People are different. They value different things. Get over yourself, and your idea that people of color all have to be excited about the same things in the same way.
0 Replies
 
PDiddie
 
  3  
Reply Wed 21 Jan, 2009 08:29 am
I'm a little confused by shewolf's nonchalance, but I know her personally pretty well and am aware that politics just isn't her bag (mostly). She always smiles and nods when I rail on about the Texas Legislature, for example.

It's always nice, however, to read snood's take. He and I share a big ol' bag of indignation about everything, and I have found very little with which to disagree, over the many years on these boards.

Obama will probably govern too cautiously and conservatively for my tastes (I'm a bonafide Democratic Socialist, after all) and I don't care for some of his appointments, but he has more than earned my respect and admiration and patience while he sets to work.

(fetching another cuppa java while the conservatives clean their monitors to prepare an apoplectic reply to that last)
0 Replies
 
H2O MAN
 
  1  
Reply Wed 21 Jan, 2009 08:34 am
@Bella Dea,
Bella Dea wrote:

Listen, he can't **** things up much more.


Sure he can.
0 Replies
 
shewolfnm
 
  4  
Reply Wed 21 Jan, 2009 08:35 am
And that is where you are absolutely wrong Snood.
I said before, I will say again.. I SEE the historical point of this inauguration.

I see it. I feel it. I LOVE IT.


But I was not raised to view people by skin color 24/7. And i was not taught that my race was going to hold me back, or that it was a crutch.

isnt that what people WANT from the end of racism?

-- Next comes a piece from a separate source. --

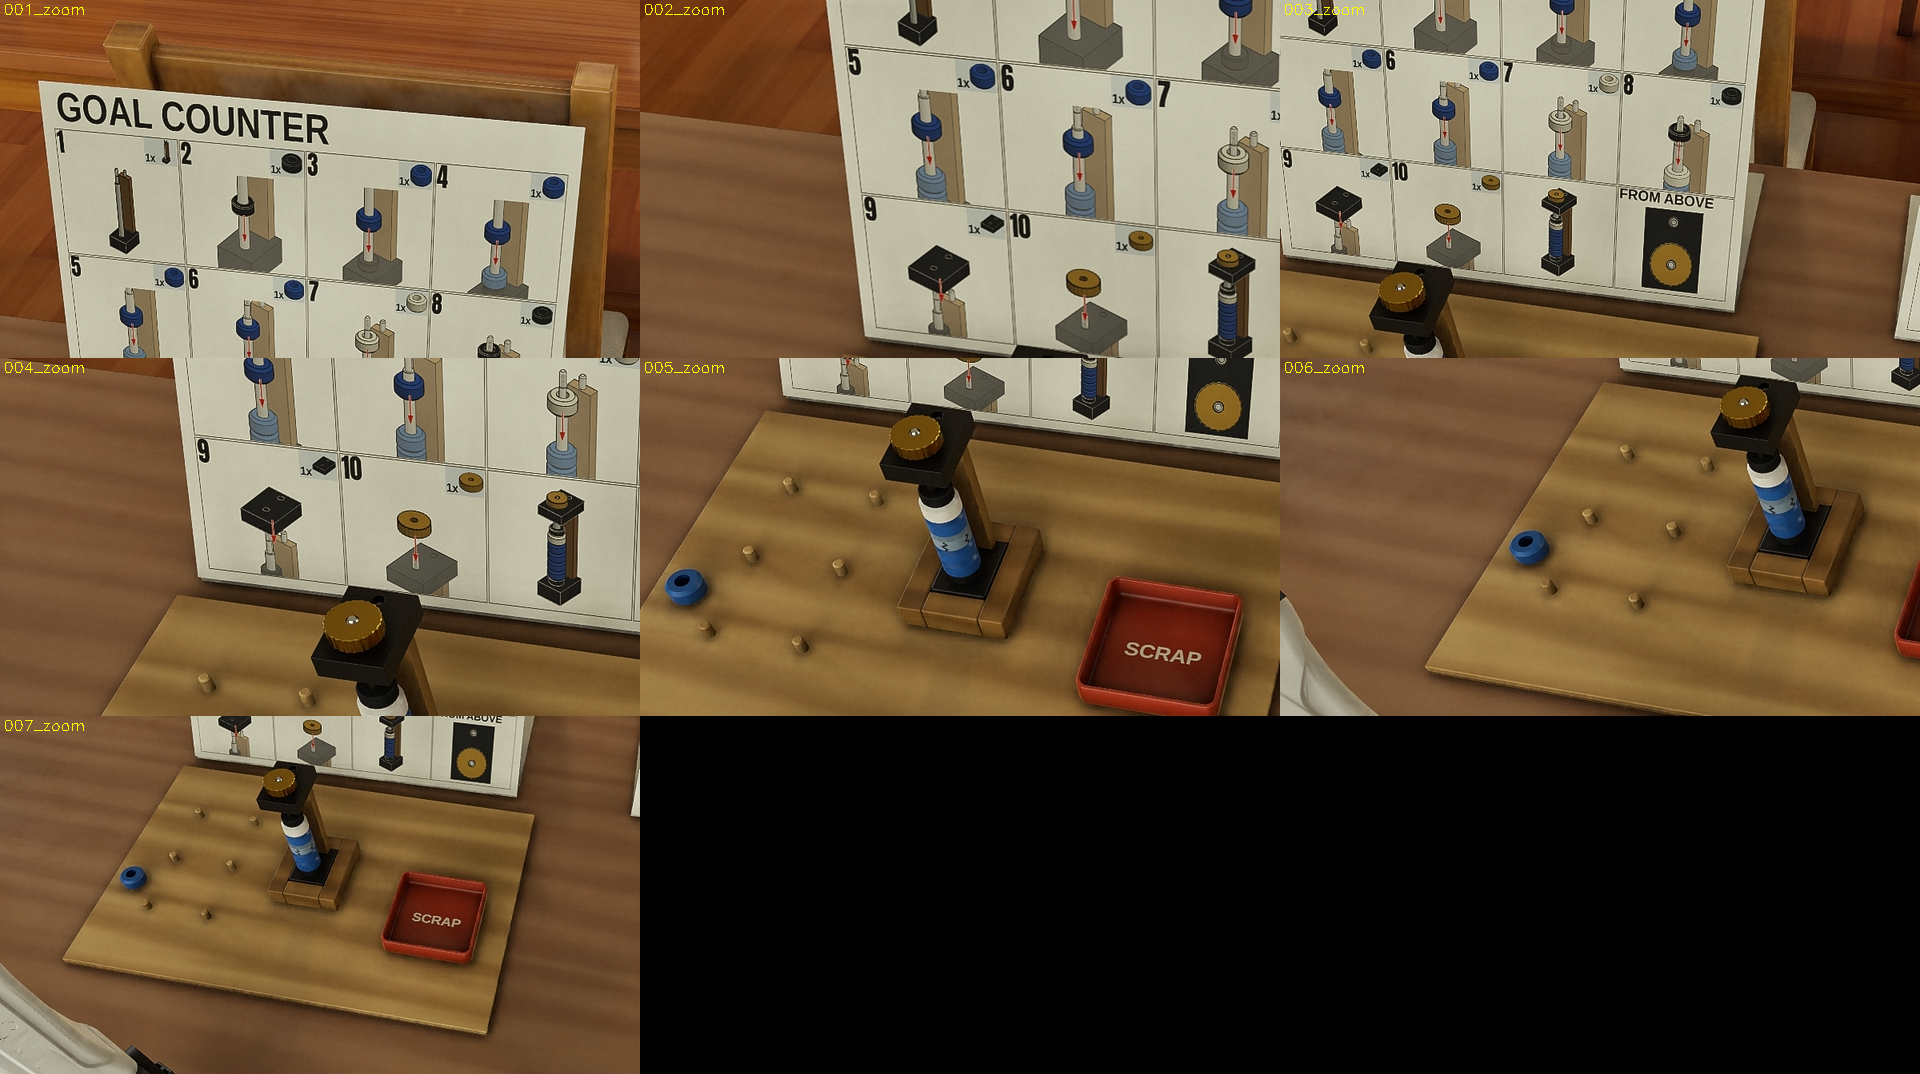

To be fair, I have gone through some questions in my head outloud on a2k before.. wondering in all honesty if I was racist. There are some mindsets that I just can not wrap my head around. Behaviors that make me sick and angry. Maybe I was too honest in what I was thinking, but Snood really picked up and stuck with the idea that I was hateful. And if anyone else read some of the things I wrote, they might agree. Hell.. even I agree .

But the fact of the matter is that I am 'ignorant' of race because i was not RAISED to see white/black fountains.
I was not RAISED to see myself as second class citizen and the only experience I have with real racism was in elementary school ... before I could even wrap my mind around it.

Sure, I get tid bits of it NOW.. but it isnt any where near what it was in the 50s/60's and 70's.

I can not carry a burden that is not mine and I refuse to. In my mind DOING that fuels racism.

I acknowledge it as much as one can who has not LIVED it.. but I wont create it, nor will I be angry over it.
It did not happen to me. But that does not make me any less of a human or woman.
shewolfnm
 
  1  
Reply Wed 21 Jan, 2009 08:41 am
I dont know where the idea came from that I am not excited, stunned and just in awe that america nominated , voted and accepted a black person into office..


Im just not jumping through hoops for the inauguration.

Chai said it best.
Its his first day at work.

AS i have said before, his speech will not define how he does his job.
What i want to see is what I expect of ANY president. Im not giving him props, or demanding different things from him because of his skin color only. I expect him to DO HIS JOB.